Além disso, há uma escassez preocupante de engenheiros qualificados no Japão, com uma estimativa de que o país precisará de mais de 40 mil profissionais nos próximos anos. Para mitigar essa questão, a Rapidus está se unindo a universidades e instituições de ensino para formar novos talentos, mas também reconhece que precisará contar com a contratação de trabalhadores estrangeiros, um fator que pode gerar resistência pública.
### Crescendo um Ecossistema Sustentável
O plano do Japão para revitalizar a indústria de chips não se limita apenas à construção de fábricas. Envolve também a criação de um ecossistema sustentável que atrai grandes players mundiais do setor. A TSMC já começou a construção de uma planta na região de Kumamoto, que deverá contribuir significativamente para a economia local, criando empregos e desenvolvendo a infraestrutura necessária.
Empresas como Kioxia e Toshiba também estão se beneficiando do apoio governamental e expandindo suas operações no Japão. A formação de um ecossistema colaborativo, semelhante ao que a TSMC conseguiu em Taiwan, será crucial para o sucesso de iniciativas como as da Rapidus. O CEO da Rapidus, Atsuyoshi Koike, enfatiza que a capacidade da empresa de fornecer chips sob medida e com rapidez será o diferencial no mercado competitivo.
### Aposta no Futuro
O crescimento da demanda por chips, impulsionado pela ascensão da inteligência artificial, torna essa iniciativa ainda mais urgente para o Japão. As montadoras japonesas, ainda se recuperando dos impactos da pandemia, buscam fontes de produção mais confiáveis e localizadas, não apenas por questões econômicas, mas também por motivos de segurança nacional em um clima de crescente tensão geopolítica.

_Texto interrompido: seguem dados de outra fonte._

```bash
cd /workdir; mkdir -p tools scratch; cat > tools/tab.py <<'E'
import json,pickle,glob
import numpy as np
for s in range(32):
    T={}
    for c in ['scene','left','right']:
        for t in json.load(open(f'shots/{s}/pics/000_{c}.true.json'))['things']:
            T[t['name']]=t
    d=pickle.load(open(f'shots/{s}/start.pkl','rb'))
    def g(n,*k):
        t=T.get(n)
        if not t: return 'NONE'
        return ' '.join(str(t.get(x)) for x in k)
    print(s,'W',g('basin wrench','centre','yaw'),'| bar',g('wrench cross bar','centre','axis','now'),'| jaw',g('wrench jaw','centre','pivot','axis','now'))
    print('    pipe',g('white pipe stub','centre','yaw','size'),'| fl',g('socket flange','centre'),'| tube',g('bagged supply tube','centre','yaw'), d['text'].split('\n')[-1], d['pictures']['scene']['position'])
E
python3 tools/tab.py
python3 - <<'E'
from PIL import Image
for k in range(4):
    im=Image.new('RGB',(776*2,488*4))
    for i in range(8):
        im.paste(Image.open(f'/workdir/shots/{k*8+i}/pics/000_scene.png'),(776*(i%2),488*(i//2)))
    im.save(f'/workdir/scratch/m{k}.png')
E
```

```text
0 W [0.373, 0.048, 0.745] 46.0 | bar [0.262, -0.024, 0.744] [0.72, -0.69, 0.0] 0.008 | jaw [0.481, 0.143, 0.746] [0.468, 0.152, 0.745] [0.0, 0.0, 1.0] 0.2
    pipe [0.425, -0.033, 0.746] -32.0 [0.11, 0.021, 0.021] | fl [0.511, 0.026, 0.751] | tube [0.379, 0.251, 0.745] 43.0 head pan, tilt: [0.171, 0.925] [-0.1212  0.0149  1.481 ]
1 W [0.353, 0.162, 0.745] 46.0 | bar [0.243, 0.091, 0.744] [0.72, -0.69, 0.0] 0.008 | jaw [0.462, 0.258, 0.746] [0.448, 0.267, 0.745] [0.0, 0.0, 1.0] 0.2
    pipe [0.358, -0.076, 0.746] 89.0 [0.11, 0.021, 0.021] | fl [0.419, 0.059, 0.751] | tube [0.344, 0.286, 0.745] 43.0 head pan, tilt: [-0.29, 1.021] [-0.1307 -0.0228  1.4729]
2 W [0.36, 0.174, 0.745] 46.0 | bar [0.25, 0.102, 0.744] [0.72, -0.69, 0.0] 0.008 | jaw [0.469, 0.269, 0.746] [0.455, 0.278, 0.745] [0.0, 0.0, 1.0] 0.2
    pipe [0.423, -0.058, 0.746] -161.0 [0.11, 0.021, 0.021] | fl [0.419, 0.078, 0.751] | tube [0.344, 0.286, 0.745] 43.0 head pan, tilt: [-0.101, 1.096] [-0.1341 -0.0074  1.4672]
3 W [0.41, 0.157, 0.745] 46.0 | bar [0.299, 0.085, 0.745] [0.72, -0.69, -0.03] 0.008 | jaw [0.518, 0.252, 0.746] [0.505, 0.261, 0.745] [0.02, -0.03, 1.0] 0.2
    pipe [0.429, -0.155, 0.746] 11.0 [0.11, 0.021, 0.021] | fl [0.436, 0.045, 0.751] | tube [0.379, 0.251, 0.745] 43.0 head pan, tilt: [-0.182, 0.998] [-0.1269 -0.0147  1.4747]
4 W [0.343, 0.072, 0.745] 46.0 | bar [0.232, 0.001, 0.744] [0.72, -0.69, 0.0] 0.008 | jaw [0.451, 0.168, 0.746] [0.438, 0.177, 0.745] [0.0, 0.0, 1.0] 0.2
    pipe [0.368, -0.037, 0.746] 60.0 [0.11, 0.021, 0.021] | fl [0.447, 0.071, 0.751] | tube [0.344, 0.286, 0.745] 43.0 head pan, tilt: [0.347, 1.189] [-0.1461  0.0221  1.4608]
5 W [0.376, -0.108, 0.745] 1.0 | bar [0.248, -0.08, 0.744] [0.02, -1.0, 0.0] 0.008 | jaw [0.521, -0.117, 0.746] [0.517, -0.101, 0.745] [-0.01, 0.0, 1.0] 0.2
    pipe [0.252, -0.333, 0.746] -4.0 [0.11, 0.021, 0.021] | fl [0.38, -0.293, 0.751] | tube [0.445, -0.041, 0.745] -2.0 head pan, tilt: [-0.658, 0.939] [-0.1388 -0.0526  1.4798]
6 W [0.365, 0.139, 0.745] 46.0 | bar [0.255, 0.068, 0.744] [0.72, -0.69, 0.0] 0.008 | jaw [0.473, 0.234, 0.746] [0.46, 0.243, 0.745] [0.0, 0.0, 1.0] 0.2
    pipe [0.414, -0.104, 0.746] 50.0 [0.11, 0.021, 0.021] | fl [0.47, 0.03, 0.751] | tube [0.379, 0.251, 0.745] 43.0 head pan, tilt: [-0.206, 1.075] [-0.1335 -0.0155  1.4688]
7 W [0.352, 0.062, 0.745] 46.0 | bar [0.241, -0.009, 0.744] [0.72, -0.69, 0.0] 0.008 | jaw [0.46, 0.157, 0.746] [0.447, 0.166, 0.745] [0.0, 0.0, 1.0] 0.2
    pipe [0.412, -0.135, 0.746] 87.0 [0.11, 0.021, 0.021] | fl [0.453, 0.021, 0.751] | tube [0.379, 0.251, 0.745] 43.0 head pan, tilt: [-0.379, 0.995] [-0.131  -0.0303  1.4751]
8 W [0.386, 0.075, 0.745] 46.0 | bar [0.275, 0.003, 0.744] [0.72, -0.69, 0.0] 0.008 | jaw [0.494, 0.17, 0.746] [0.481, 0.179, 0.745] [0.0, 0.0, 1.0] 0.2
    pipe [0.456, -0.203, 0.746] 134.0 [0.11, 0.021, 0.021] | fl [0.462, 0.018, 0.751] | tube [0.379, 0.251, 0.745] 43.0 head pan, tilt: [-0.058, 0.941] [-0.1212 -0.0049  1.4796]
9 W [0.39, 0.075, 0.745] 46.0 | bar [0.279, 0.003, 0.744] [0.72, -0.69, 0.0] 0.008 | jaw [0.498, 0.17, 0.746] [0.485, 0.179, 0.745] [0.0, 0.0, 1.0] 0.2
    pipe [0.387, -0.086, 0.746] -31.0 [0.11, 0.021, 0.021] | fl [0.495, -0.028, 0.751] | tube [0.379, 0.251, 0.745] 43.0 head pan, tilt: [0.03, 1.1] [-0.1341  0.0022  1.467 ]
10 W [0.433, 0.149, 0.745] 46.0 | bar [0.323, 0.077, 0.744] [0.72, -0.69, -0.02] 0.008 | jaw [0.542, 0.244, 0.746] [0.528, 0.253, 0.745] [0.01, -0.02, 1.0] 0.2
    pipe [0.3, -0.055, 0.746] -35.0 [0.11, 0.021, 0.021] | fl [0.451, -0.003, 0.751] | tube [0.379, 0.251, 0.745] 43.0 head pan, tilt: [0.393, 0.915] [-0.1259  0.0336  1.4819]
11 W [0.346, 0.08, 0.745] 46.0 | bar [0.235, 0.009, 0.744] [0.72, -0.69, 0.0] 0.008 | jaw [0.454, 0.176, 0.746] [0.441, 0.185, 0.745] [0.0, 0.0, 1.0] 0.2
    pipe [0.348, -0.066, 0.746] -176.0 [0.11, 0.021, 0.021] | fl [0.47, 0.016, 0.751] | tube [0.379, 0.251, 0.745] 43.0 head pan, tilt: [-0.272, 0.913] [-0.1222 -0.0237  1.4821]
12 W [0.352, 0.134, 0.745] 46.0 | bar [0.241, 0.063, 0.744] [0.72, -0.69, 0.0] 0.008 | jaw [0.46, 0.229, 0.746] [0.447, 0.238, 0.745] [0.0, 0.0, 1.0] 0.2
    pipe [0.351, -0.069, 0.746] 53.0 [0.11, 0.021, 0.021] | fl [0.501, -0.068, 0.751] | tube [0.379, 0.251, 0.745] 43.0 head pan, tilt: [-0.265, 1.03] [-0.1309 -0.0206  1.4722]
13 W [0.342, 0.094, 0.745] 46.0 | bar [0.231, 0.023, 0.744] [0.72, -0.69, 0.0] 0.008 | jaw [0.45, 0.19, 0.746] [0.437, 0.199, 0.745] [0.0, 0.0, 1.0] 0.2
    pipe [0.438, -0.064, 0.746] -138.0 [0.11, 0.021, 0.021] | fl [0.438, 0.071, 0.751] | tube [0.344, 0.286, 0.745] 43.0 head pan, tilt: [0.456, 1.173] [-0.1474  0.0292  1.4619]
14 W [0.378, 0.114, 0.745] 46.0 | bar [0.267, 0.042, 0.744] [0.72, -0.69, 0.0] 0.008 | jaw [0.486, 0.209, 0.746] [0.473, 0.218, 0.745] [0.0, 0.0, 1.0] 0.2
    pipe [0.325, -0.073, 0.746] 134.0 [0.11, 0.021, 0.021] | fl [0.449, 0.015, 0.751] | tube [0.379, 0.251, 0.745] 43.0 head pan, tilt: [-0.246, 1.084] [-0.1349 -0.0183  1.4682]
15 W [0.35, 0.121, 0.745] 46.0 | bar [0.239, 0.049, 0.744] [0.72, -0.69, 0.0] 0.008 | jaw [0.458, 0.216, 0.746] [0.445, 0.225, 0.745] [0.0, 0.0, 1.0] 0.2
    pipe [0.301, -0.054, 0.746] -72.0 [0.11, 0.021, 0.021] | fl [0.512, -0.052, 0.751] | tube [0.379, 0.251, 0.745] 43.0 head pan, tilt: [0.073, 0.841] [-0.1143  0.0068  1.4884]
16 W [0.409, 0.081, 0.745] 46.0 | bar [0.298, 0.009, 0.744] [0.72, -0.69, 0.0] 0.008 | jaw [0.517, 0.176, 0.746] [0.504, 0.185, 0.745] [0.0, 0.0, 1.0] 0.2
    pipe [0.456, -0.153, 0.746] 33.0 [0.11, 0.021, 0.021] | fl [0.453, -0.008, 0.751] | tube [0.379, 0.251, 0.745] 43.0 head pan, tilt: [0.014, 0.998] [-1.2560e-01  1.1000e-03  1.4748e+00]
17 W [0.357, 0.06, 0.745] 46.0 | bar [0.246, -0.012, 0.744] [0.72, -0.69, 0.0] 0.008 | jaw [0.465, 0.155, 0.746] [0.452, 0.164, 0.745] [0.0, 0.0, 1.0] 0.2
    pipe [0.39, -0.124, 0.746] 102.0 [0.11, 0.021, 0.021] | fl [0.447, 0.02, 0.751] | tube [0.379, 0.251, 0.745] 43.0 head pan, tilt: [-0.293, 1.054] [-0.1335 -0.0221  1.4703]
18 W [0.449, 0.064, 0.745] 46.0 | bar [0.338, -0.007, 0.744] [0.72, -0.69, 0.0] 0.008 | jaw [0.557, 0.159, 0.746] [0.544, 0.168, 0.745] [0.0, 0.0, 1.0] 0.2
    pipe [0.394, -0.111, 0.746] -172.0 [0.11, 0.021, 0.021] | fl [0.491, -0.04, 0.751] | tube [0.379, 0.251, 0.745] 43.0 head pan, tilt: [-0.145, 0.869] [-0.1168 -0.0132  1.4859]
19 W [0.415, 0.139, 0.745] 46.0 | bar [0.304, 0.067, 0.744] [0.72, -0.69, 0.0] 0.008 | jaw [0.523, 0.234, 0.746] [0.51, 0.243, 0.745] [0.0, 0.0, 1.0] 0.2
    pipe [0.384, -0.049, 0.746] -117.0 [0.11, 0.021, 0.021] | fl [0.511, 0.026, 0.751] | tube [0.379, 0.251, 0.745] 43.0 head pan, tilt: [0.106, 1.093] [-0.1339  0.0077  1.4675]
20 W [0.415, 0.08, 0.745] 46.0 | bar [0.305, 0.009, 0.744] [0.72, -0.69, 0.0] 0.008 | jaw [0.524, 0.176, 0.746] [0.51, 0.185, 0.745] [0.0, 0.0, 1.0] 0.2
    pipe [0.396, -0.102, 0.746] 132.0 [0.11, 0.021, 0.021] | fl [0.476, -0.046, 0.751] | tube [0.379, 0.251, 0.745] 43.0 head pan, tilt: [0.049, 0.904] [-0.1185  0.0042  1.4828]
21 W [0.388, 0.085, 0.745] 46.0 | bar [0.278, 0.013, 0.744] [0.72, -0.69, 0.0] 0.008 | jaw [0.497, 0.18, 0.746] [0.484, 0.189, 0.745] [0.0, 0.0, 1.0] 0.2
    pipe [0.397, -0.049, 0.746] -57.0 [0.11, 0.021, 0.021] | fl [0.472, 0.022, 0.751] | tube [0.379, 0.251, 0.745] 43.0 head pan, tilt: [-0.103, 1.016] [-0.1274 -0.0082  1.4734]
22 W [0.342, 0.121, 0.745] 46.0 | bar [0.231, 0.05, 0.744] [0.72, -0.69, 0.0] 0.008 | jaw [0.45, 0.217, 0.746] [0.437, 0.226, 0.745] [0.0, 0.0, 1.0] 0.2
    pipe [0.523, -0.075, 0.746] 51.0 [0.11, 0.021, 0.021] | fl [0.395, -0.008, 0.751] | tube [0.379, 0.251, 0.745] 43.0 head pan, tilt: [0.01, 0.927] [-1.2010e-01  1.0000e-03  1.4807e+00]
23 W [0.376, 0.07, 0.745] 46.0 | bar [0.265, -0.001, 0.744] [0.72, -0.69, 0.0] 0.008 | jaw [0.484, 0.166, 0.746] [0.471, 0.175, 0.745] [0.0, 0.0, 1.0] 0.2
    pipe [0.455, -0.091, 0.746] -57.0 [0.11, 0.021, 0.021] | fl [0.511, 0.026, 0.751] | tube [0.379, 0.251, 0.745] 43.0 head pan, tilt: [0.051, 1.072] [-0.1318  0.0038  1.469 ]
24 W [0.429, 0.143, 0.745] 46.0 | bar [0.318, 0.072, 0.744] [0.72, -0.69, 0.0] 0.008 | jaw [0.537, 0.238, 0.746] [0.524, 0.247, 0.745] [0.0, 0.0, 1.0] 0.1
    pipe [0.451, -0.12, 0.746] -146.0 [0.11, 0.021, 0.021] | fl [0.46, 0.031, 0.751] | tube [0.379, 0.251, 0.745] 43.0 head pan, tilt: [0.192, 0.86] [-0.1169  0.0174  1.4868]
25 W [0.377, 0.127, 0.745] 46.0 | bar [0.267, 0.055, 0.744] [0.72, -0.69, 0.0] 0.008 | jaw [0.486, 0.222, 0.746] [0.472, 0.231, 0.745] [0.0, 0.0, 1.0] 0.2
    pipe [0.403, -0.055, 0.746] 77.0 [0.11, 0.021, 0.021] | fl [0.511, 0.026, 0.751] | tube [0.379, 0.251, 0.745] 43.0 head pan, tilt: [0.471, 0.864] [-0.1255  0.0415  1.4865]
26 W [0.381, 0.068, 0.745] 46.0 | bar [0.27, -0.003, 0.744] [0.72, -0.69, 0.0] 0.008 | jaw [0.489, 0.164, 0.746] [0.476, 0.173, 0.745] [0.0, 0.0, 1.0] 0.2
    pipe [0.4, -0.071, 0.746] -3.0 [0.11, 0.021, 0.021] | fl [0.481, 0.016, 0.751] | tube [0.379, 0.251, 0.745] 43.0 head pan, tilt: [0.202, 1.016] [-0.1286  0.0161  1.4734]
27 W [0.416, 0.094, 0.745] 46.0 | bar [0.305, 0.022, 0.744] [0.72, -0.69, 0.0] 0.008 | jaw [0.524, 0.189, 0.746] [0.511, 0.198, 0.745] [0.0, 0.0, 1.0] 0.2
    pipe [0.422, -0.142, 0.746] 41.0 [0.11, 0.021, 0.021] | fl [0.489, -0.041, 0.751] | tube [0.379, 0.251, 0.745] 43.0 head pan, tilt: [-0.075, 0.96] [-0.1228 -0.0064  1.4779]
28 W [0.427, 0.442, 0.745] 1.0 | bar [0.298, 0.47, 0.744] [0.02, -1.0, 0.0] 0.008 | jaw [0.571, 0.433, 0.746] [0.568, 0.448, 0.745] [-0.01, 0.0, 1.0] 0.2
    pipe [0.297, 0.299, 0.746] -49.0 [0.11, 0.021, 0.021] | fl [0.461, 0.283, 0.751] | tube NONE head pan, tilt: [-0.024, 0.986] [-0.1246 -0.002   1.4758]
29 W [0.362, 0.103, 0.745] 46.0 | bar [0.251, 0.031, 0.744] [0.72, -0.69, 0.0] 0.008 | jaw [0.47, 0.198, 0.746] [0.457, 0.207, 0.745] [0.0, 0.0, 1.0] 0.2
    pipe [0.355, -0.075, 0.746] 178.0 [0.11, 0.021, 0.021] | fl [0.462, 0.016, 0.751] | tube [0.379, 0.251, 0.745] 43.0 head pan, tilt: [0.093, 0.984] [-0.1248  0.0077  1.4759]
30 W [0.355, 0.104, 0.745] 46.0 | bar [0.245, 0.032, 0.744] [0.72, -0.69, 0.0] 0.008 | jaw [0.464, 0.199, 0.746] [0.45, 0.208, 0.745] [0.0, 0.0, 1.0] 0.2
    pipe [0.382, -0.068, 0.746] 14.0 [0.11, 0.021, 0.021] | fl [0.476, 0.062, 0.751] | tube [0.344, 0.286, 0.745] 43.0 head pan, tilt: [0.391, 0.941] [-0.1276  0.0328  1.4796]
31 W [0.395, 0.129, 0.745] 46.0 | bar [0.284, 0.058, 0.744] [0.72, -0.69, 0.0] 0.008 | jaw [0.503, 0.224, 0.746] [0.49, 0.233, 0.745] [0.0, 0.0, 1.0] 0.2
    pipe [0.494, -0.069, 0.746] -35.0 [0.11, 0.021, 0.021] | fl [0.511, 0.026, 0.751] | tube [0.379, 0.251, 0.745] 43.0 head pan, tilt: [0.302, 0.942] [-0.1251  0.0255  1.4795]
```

Investir na Rapidus é, portanto, uma jogada de alto risco, mas também uma oportunidade para que o Japão se reestabeleça no mercado de tecnologias de ponta. Com a determinação de criar um ecossistema robusto e a ambição de voltar a ser um líder na fabricação de semiconductores, o Japão está, sem dúvida, tentando recuperar seu status no cenário tecnológico global.
Não há garantias de que esse investimento se converterá em um sucesso, mas, com a ação decidida do governo e o engajamento das principais empresas do país, as esperanças de que Hokkaido se torne um novo “Vale do Silício” parecem mais promissoras do que nunca.